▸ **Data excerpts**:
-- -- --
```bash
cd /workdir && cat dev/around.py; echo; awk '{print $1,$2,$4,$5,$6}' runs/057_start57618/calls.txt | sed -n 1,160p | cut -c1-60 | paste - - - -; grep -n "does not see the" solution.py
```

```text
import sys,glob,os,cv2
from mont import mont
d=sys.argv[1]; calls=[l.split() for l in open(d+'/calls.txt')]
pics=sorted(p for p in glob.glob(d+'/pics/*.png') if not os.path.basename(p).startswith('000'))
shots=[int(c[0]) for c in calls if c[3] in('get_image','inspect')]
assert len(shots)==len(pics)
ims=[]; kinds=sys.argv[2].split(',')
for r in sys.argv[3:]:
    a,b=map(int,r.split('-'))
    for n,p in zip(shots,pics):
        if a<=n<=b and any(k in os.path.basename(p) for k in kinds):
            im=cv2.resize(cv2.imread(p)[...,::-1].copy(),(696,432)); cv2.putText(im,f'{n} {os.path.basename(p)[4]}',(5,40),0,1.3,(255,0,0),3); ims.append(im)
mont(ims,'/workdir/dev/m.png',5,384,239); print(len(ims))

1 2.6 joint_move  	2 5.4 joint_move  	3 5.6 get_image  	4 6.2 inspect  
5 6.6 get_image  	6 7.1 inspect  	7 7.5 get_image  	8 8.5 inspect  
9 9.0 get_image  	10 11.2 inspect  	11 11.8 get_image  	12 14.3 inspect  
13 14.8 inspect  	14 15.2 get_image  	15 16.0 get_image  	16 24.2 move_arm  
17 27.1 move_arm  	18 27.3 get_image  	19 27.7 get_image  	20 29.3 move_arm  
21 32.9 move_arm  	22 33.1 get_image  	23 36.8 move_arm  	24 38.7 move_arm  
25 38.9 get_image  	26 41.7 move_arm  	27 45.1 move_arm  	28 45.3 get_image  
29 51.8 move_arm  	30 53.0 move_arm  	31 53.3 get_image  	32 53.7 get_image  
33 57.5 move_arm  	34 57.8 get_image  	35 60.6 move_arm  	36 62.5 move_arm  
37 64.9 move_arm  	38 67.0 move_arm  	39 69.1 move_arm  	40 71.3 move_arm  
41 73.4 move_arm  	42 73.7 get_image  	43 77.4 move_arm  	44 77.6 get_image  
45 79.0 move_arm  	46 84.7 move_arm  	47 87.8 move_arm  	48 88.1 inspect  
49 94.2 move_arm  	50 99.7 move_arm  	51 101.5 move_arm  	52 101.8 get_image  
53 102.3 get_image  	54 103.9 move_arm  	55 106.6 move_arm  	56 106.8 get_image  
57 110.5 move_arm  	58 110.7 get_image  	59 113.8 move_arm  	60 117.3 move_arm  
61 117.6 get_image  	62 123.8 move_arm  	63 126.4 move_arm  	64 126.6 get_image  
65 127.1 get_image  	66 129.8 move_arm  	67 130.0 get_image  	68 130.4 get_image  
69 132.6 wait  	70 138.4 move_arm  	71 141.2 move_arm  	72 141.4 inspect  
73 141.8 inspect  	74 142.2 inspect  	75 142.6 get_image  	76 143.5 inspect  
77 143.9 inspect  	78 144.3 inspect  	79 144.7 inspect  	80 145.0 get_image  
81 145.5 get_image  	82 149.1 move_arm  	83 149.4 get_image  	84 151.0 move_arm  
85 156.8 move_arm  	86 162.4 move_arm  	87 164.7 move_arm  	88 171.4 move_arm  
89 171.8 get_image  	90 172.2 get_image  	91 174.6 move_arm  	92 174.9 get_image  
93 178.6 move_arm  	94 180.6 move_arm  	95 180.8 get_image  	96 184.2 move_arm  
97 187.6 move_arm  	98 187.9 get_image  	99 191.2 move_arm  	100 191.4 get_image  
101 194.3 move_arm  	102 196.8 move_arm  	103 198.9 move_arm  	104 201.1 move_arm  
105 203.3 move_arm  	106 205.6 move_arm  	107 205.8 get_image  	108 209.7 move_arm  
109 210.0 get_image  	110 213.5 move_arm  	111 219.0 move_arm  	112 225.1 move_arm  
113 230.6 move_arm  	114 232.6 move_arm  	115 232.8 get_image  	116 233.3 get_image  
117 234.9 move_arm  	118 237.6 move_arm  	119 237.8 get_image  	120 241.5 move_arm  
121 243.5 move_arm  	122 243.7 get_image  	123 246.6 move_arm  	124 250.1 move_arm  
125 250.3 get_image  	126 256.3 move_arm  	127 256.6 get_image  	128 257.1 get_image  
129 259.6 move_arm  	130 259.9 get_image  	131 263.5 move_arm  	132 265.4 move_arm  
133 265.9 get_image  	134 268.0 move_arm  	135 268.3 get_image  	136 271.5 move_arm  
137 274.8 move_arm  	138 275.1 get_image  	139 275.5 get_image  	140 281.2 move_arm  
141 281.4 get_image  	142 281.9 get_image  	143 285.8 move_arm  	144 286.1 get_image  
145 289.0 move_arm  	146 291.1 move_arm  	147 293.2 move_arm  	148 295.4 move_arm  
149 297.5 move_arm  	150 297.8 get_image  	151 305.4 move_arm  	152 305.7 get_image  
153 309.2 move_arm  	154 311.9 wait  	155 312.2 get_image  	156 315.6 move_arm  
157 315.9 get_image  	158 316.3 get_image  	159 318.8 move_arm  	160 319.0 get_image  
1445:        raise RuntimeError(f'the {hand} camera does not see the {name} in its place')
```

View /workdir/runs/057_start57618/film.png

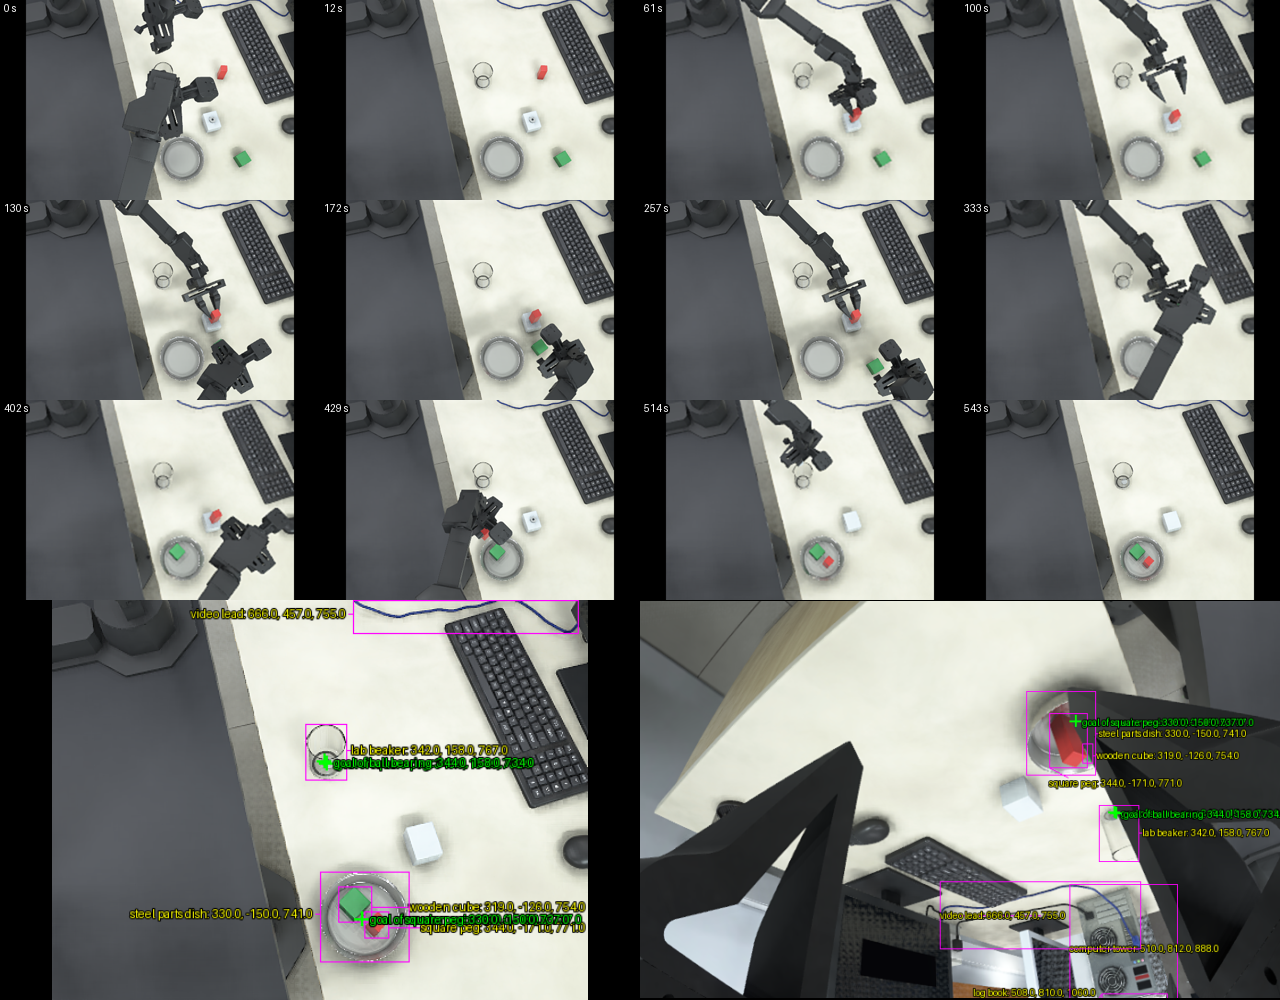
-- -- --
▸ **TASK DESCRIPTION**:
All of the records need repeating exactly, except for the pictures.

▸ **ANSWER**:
```bash
cd /workdir && cat dev/around.py; echo; awk '{print $1,$2,$4,$5,$6}' runs/057_start57618/calls.txt | sed -n 1,160p | cut -c1-60 | paste - - - -; grep -n "does not see the" solution.py
```

```text
import sys,glob,os,cv2
from mont import mont
d=sys.argv[1]; calls=[l.split() for l in open(d+'/calls.txt')]
pics=sorted(p for p in glob.glob(d+'/pics/*.png') if not os.path.basename(p).startswith('000'))
shots=[int(c[0]) for c in calls if c[3] in('get_image','inspect')]
assert len(shots)==len(pics)
ims=[]; kinds=sys.argv[2].split(',')
for r in sys.argv[3:]:
    a,b=map(int,r.split('-'))
    for n,p in zip(shots,pics):
        if a<=n<=b and any(k in os.path.basename(p) for k in kinds):
            im=cv2.resize(cv2.imread(p)[...,::-1].copy(),(696,432)); cv2.putText(im,f'{n} {os.path.basename(p)[4]}',(5,40),0,1.3,(255,0,0),3); ims.append(im)
mont(ims,'/workdir/dev/m.png',5,384,239); print(len(ims))

1 2.6 joint_move  	2 5.4 joint_move  	3 5.6 get_image  	4 6.2 inspect  
5 6.6 get_image  	6 7.1 inspect  	7 7.5 get_image  	8 8.5 inspect  
9 9.0 get_image  	10 11.2 inspect  	11 11.8 get_image  	12 14.3 inspect  
13 14.8 inspect  	14 15.2 get_image  	15 16.0 get_image  	16 24.2 move_arm  
17 27.1 move_arm  	18 27.3 get_image  	19 27.7 get_image  	20 29.3 move_arm  
21 32.9 move_arm  	22 33.1 get_image  	23 36.8 move_arm  	24 38.7 move_arm  
25 38.9 get_image  	26 41.7 move_arm  	27 45.1 move_arm  	28 45.3 get_image  
29 51.8 move_arm  	30 53.0 move_arm  	31 53.3 get_image  	32 53.7 get_image  
33 57.5 move_arm  	34 57.8 get_image  	35 60.6 move_arm  	36 62.5 move_arm  
37 64.9 move_arm  	38 67.0 move_arm  	39 69.1 move_arm  	40 71.3 move_arm  
41 73.4 move_arm  	42 73.7 get_image  	43 77.4 move_arm  	44 77.6 get_image  
45 79.0 move_arm  	46 84.7 move_arm  	47 87.8 move_arm  	48 88.1 inspect  
49 94.2 move_arm  	50 99.7 move_arm  	51 101.5 move_arm  	52 101.8 get_image  
53 102.3 get_image  	54 103.9 move_arm  	55 106.6 move_arm  	56 106.8 get_image  
57 110.5 move_arm  	58 110.7 get_image  	59 113.8 move_arm  	60 117.3 move_arm  
61 117.6 get_image  	62 123.8 move_arm  	63 126.4 move_arm  	64 126.6 get_image  
65 127.1 get_image  	66 129.8 move_arm  	67 130.0 get_image  	68 130.4 get_image  
69 132.6 wait  	70 138.4 move_arm  	71 141.2 move_arm  	72 141.4 inspect  
73 141.8 inspect  	74 142.2 inspect  	75 142.6 get_image  	76 143.5 inspect  
77 143.9 inspect  	78 144.3 inspect  	79 144.7 inspect  	80 145.0 get_image  
81 145.5 get_image  	82 149.1 move_arm  	83 149.4 get_image  	84 151.0 move_arm  
85 156.8 move_arm  	86 162.4 move_arm  	87 164.7 move_arm  	88 171.4 move_arm  
89 171.8 get_image  	90 172.2 get_image  	91 174.6 move_arm  	92 174.9 get_image  
93 178.6 move_arm  	94 180.6 move_arm  	95 180.8 get_image  	96 184.2 move_arm  
97 187.6 move_arm  	98 187.9 get_image  	99 191.2 move_arm  	100 191.4 get_image  
101 194.3 move_arm  	102 196.8 move_arm  	103 198.9 move_arm  	104 201.1 move_arm  
105 203.3 move_arm  	106 205.6 move_arm  	107 205.8 get_image  	108 209.7 move_arm  
109 210.0 get_image  	110 213.5 move_arm  	111 219.0 move_arm  	112 225.1 move_arm  
113 230.6 move_arm  	114 232.6 move_arm  	115 232.8 get_image  	116 233.3 get_image  
117 234.9 move_arm  	118 237.6 move_arm  	119 237.8 get_image  	120 241.5 move_arm  
121 243.5 move_arm  	122 243.7 get_image  	123 246.6 move_arm  	124 250.1 move_arm  
125 250.3 get_image  	126 256.3 move_arm  	127 256.6 get_image  	128 257.1 get_image  
129 259.6 move_arm  	130 259.9 get_image  	131 263.5 move_arm  	132 265.4 move_arm  
133 265.9 get_image  	134 268.0 move_arm  	135 268.3 get_image  	136 271.5 move_arm  
137 274.8 move_arm  	138 275.1 get_image  	139 275.5 get_image  	140 281.2 move_arm  
141 281.4 get_image  	142 281.9 get_image  	143 285.8 move_arm  	144 286.1 get_image  
145 289.0 move_arm  	146 291.1 move_arm  	147 293.2 move_arm  	148 295.4 move_arm  
149 297.5 move_arm  	150 297.8 get_image  	151 305.4 move_arm  	152 305.7 get_image  
153 309.2 move_arm  	154 311.9 wait  	155 312.2 get_image  	156 315.6 move_arm  
157 315.9 get_image  	158 316.3 get_image  	159 318.8 move_arm  	160 319.0 get_image  
1445:        raise RuntimeError(f'the {hand} camera does not see the {name} in its place')
```

View /workdir/runs/057_start57618/film.png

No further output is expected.